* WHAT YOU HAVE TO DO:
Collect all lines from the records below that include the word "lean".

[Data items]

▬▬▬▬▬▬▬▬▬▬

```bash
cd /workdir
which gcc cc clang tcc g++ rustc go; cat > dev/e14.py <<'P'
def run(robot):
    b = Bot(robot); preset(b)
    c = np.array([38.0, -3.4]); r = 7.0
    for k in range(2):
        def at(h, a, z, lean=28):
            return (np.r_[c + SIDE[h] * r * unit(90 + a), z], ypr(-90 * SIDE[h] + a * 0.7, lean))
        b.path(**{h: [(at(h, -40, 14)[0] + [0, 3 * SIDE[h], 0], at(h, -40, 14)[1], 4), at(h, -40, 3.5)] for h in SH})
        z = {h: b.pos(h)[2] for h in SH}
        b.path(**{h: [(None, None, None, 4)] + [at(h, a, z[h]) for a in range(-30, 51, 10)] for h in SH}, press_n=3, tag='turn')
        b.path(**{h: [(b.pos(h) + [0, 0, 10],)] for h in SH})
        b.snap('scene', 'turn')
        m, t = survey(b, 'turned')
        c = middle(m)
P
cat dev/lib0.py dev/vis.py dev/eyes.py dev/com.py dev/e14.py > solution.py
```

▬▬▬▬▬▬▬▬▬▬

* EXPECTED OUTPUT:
        def at(h, a, z, lean=28):
            return (np.r_[c + SIDE[h] * r * unit(90 + a), z], ypr(-90 * SIDE[h] + a * 0.7, lean))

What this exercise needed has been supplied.